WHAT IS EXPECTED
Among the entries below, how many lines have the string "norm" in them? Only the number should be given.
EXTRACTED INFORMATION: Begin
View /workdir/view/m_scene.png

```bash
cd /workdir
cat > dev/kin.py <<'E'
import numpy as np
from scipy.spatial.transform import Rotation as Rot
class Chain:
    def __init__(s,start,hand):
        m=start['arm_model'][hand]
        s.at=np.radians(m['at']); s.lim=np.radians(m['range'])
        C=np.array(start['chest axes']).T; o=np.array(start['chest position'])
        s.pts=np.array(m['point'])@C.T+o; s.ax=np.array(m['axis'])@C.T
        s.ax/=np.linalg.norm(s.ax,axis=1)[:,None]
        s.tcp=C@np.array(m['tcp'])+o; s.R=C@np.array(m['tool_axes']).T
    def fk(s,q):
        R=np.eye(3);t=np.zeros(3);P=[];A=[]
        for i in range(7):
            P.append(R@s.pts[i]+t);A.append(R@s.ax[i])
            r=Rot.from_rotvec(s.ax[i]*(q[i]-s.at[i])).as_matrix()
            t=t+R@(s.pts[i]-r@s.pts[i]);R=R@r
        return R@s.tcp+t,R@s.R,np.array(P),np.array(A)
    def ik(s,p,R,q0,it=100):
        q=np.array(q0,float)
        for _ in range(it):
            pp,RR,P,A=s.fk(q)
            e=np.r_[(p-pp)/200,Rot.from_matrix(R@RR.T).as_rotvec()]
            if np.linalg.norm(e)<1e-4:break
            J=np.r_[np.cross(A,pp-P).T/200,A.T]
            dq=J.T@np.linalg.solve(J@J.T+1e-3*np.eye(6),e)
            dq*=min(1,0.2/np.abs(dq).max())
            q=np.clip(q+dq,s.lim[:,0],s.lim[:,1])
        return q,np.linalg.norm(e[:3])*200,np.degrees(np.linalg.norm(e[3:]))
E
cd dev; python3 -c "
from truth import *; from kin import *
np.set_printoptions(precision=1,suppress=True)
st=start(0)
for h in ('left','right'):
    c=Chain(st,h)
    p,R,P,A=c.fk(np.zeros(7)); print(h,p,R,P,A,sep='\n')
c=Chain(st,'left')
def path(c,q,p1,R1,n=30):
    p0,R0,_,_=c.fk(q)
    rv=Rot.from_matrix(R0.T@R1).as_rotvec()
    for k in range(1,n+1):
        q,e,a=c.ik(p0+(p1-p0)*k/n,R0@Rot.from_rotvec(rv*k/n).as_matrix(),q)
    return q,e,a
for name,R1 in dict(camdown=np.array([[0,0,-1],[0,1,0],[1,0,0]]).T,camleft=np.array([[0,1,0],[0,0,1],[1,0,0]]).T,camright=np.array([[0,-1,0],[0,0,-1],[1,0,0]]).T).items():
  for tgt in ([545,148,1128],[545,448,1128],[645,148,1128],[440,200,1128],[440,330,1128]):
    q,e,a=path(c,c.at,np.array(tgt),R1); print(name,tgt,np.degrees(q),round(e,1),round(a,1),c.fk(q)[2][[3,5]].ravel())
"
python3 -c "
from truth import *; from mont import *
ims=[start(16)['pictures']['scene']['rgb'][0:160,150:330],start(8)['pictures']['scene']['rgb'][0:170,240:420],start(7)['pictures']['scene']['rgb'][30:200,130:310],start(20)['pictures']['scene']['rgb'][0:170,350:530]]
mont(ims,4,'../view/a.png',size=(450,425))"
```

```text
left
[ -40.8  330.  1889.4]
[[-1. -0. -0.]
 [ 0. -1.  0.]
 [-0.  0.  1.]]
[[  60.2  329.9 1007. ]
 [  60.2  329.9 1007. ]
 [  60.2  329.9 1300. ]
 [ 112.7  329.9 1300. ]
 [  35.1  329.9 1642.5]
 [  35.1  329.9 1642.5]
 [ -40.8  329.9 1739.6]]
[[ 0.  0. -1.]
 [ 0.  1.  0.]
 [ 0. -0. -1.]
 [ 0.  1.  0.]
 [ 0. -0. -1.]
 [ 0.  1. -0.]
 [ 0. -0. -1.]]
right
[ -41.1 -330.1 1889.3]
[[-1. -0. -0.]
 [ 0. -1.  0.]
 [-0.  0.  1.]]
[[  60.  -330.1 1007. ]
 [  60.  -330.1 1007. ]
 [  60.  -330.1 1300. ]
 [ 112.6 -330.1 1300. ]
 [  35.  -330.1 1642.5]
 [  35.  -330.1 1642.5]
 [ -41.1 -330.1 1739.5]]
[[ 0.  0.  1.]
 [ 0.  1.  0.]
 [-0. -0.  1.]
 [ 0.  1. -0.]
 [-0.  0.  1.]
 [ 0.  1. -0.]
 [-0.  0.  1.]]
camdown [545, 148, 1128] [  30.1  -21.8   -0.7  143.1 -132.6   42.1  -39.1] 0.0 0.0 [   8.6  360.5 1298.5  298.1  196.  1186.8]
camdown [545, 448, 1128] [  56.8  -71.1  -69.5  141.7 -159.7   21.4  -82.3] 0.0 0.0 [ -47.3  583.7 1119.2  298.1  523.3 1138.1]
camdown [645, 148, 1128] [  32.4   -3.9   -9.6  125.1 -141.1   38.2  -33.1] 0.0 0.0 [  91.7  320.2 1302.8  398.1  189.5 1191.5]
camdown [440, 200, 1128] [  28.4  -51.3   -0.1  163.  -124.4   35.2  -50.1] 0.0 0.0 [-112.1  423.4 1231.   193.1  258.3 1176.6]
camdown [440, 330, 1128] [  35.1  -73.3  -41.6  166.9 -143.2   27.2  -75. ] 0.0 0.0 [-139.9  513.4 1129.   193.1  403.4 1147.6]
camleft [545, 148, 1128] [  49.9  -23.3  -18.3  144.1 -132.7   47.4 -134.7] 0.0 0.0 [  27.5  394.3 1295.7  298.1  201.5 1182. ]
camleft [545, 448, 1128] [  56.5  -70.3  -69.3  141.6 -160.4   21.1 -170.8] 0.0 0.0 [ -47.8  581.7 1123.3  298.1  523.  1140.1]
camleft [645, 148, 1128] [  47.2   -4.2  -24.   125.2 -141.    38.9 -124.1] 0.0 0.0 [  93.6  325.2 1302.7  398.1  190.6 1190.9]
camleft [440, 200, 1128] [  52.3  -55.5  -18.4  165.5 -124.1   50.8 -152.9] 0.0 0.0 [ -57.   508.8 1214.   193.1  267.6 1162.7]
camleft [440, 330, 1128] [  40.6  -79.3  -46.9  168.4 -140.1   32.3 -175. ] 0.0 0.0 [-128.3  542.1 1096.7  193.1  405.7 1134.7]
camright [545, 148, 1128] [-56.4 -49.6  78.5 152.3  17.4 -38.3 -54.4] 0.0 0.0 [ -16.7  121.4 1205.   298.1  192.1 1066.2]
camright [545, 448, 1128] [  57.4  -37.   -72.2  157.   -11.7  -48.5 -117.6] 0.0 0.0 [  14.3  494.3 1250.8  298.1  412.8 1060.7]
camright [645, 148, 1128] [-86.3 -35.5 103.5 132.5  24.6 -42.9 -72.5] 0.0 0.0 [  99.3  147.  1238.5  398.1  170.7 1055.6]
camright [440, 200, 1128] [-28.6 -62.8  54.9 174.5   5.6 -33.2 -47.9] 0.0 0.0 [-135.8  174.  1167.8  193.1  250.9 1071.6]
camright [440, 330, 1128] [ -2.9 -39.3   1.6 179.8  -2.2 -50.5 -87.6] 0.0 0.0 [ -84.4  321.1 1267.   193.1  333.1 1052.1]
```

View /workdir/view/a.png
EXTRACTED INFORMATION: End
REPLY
3